202 So. 2d 796, 1967 Fla. App. LEXIS 4339
CourtDistrict Court of Appeal of Florida
DecidedOctober 3, 1967
DocketNo. I-373
StatusPublished
Cited by3 cases

This text of 202 So. 2d 796 (Fritz v. Sroczyk) is published on Counsel Stack Legal Research, covering District Court of Appeal of Florida primary law. Counsel Stack provides free access to over 12 million legal documents including statutes, case law, regulations, and constitutions.

Bluebook
Fritz v. Sroczyk, 202 So. 2d 796, 1967 Fla. App. LEXIS 4339 (Fla. Ct. App. 1967).

Opinions

WIGGINTON, Chief Judge.

Defendant in the trial court has appealed a final judgment entered upon a jury verdict rendered in favor of the plaintiff. The sole point presented for our decision is whether the trial court erred in denying defendant’s motion to dismiss the action for failure of plaintiff to prosecute within a period of one year during the pendency of the cause in the trial court.

It affirmatively appears from the record on appeal that after this suit was instituted no action was taken by the filing of pleadings, order of court, or otherwise in the prosecution of the cause during the period between April 20, 1965, and April 21, 1966. On the latter date defendant filed his motion to dismiss the cause for failure to prosecute pursuant to the provisions of the applicable statute authorizing dismissal under such circumstances.1 A hearing was held before the court on defendant’s motion which culminated in an oral announcement by the judge that the motion would be denied and plaintiff’s counsel was instructed to draft and present for execution a written order effectuating the court’s ruling. No record of the proceedings held before the court at the hearing on the motion to dismiss was reported, and the record is silent as to what testimony or evidence, if any, was presented to and considered by the trial court as a basis for its ruling. No formal written order implementing the court’s ruling was ever prepared, executed, or filed in the cause but the case proceeded to trial and rendition of the judgment appealed.

Defendant filed his notice of appeal on January 5, 1967, and assigned as error, among other things, the action of the court in denying defendant’s motion to dismiss the case for want of prosecution by his oral ruling of June 14, 1966. The record on appeal was prepared and filed in the office of the Clerk of the Circuit Court on February 3, 1967, and appellant’s brief in support of his appeal was filed in this court on March 1, 1967. By his brief appellant presents and argues the single point hereinabove mentioned based exclusively upon the contention that the trial court erred in denying his motion to dismiss the case for want of prosecution.

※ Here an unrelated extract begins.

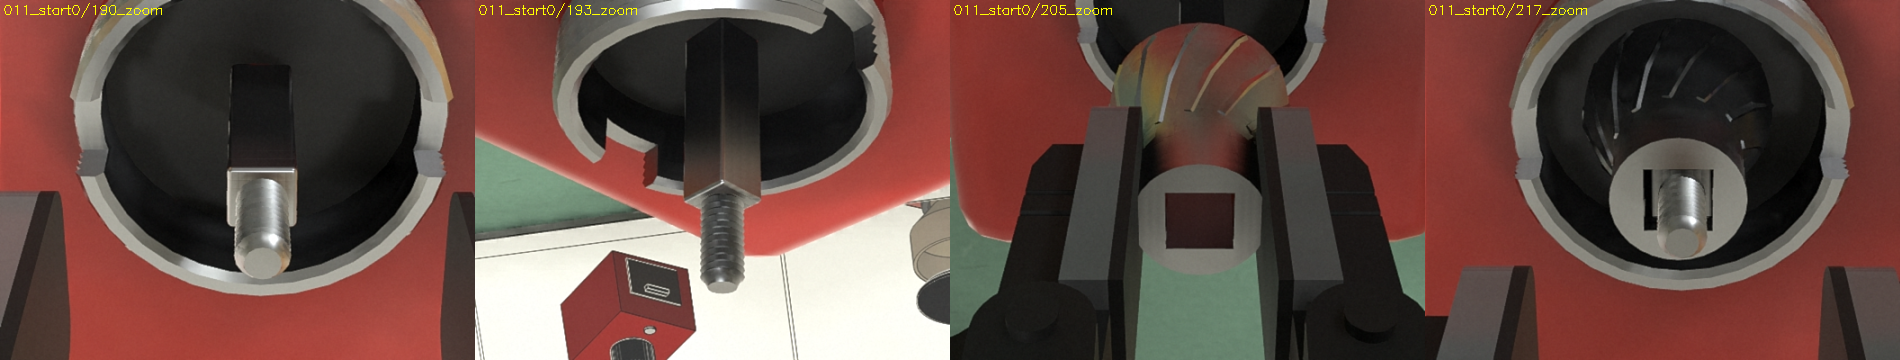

After the appeal was perfected and appellant’s brief filed in this court, another hearing was conducted by the trial court which culminated in the rendition of an order nunc pro tunc dated March 30, 1967, in which it is recited that at the hearing held on defendant’s motion to dismiss the cause for want of prosecution, it was found and determined by the court that this case had not been earlier placed on the court’s trial calendar for trial because of a conversation between the judge’s secretary and defendant’s counsel in which the secretary was requested to not place the case on the trial calendar at that time, but to defer such action until another and separate case pending against defendant could later be set for trial at the same time, in which [798]*798conversation plaintiff’s counsel in no wise participated and for which plaintiff was not responsible. The order further recites that it was through inadvertence or oversight that plaintiff’s counsel failed to prepare a written order reflecting the court’s oral ruling at the time he was directed to do so following the hearing on June 14, 1966. The order further recites that it shall be made a part of the record on appeal in this cause and submitted to this court for its consideration in connection with the point presented by appellant for decision.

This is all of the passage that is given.